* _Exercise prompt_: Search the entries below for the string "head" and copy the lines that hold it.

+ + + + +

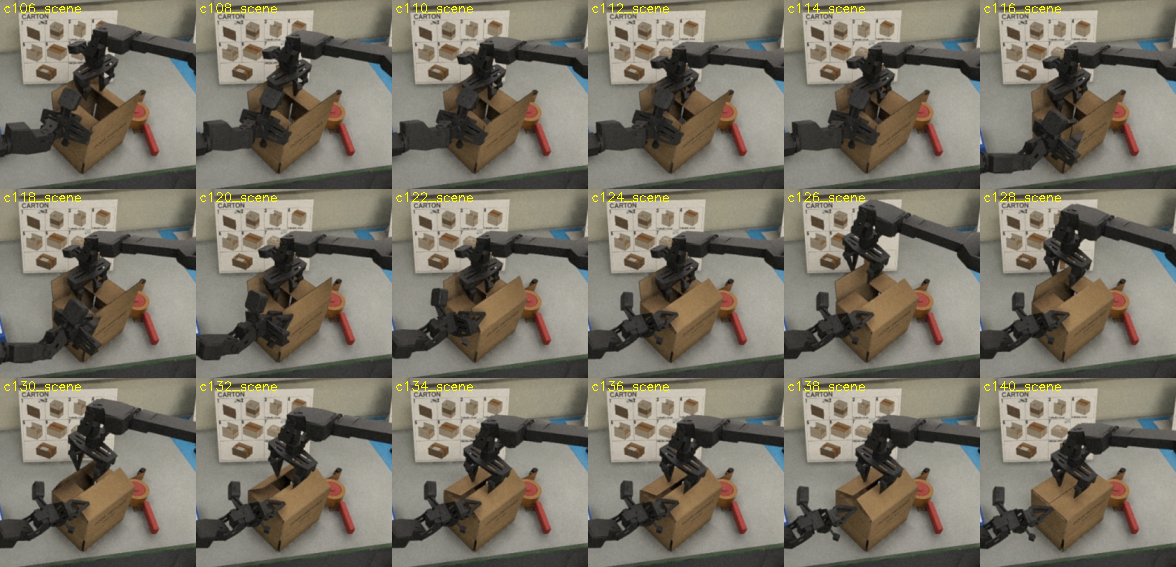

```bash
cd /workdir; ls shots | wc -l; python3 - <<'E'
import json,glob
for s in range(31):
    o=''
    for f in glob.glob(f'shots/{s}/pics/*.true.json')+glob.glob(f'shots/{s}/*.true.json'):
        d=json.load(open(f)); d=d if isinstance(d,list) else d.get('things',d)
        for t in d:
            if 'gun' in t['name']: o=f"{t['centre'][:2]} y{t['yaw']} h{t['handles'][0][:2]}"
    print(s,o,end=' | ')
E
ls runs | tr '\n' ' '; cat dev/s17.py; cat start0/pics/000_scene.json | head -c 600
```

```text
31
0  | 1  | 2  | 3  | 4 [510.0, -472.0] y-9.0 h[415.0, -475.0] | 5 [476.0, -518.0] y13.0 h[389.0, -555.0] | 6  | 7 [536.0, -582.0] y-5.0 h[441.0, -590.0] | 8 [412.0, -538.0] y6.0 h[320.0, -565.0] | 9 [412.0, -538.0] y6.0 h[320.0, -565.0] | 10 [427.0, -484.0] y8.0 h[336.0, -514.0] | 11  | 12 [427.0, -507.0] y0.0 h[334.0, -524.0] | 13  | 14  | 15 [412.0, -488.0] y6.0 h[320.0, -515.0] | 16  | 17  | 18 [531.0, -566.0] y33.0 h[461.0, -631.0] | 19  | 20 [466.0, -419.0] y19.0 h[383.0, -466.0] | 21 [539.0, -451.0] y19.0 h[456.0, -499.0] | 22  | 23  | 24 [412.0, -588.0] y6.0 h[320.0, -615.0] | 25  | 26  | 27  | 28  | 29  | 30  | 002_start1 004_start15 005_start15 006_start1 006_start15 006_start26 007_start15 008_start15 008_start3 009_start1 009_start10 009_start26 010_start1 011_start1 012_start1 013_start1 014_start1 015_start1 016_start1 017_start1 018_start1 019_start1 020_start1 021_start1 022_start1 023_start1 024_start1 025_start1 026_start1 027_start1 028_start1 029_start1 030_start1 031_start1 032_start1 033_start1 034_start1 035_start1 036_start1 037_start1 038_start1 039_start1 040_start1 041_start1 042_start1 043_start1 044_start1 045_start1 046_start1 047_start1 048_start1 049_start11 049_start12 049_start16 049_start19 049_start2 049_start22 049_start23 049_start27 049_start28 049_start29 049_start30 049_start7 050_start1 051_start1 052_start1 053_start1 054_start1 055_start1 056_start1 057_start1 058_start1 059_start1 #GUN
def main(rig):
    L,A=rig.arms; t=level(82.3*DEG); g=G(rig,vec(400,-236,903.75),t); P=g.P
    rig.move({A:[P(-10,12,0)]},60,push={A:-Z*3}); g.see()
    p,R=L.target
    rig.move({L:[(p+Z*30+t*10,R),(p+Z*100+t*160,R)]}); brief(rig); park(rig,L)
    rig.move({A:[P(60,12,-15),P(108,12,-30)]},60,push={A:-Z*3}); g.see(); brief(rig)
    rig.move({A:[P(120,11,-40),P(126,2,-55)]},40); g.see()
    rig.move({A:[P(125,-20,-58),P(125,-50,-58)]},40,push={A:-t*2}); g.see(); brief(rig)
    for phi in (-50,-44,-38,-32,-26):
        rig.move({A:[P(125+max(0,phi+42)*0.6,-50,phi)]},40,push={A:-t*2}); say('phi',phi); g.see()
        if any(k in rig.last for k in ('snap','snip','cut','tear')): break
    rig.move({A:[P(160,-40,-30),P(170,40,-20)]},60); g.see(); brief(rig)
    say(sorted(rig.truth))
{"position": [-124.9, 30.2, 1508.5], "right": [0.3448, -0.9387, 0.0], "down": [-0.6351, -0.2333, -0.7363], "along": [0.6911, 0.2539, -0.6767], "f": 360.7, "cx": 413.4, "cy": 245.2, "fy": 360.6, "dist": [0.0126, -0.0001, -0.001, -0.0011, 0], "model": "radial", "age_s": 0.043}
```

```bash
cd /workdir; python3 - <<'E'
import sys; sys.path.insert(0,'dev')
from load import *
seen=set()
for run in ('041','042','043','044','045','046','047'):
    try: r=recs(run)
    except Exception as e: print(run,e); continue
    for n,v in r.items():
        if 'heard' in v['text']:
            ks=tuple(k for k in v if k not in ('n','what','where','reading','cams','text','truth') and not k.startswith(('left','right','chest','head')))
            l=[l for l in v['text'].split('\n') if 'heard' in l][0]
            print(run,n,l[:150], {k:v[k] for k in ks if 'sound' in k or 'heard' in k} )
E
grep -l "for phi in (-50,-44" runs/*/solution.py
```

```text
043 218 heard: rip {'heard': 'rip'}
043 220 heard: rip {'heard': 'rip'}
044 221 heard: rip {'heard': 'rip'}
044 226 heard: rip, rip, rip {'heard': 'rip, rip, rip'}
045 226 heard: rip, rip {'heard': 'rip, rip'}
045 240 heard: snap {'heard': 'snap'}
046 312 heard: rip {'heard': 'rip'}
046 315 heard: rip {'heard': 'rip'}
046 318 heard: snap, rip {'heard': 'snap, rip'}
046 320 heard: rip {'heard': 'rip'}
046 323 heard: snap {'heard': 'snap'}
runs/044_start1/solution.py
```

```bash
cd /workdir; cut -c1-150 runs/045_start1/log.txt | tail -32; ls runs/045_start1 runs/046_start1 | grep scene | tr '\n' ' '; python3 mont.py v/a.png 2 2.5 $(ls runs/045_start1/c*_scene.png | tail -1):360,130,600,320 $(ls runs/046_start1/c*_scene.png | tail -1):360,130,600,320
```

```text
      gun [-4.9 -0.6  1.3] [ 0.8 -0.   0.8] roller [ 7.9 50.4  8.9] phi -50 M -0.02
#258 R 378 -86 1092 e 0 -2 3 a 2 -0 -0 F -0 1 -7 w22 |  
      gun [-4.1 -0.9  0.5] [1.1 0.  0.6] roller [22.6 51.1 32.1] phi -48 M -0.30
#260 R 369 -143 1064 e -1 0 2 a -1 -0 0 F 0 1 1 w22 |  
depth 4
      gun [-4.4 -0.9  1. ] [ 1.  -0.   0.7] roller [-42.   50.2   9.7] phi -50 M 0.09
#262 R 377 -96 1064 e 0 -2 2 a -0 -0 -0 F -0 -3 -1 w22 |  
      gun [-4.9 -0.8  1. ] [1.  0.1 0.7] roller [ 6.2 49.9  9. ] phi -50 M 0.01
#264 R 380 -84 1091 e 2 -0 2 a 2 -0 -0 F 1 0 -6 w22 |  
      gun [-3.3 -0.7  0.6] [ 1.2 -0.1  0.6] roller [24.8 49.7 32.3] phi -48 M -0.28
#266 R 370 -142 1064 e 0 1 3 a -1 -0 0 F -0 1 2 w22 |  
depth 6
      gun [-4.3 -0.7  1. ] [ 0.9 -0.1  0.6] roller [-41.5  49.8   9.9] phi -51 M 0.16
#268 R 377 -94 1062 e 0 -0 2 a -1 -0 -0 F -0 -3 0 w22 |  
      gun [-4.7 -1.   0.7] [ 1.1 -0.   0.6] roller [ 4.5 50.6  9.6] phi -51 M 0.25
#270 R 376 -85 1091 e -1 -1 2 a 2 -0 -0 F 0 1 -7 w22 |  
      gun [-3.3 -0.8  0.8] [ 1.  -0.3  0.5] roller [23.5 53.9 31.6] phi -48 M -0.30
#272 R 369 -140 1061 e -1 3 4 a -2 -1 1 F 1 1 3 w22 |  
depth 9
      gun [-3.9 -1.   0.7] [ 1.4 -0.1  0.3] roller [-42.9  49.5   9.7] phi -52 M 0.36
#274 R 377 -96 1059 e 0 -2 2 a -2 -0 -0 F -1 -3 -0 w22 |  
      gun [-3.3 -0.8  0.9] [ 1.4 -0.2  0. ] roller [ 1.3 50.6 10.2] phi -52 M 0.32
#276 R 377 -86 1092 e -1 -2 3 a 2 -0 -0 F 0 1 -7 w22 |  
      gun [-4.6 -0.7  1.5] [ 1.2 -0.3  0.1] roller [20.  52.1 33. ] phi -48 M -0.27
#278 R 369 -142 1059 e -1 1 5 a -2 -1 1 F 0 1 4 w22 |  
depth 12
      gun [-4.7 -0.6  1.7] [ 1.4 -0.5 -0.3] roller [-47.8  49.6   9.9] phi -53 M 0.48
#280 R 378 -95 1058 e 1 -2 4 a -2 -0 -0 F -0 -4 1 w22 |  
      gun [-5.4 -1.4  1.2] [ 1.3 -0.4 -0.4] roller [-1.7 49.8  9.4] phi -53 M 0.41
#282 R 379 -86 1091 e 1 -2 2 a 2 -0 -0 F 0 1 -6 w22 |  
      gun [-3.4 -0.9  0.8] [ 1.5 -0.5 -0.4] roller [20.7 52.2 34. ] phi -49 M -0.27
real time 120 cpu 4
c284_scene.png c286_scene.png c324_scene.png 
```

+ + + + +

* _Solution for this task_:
ls runs | tr '\n' ' '; cat dev/s17.py; cat start0/pics/000_scene.json | head -c 600
            ks=tuple(k for k in v if k not in ('n','what','where','reading','cams','text','truth') and not k.startswith(('left','right','chest','head')))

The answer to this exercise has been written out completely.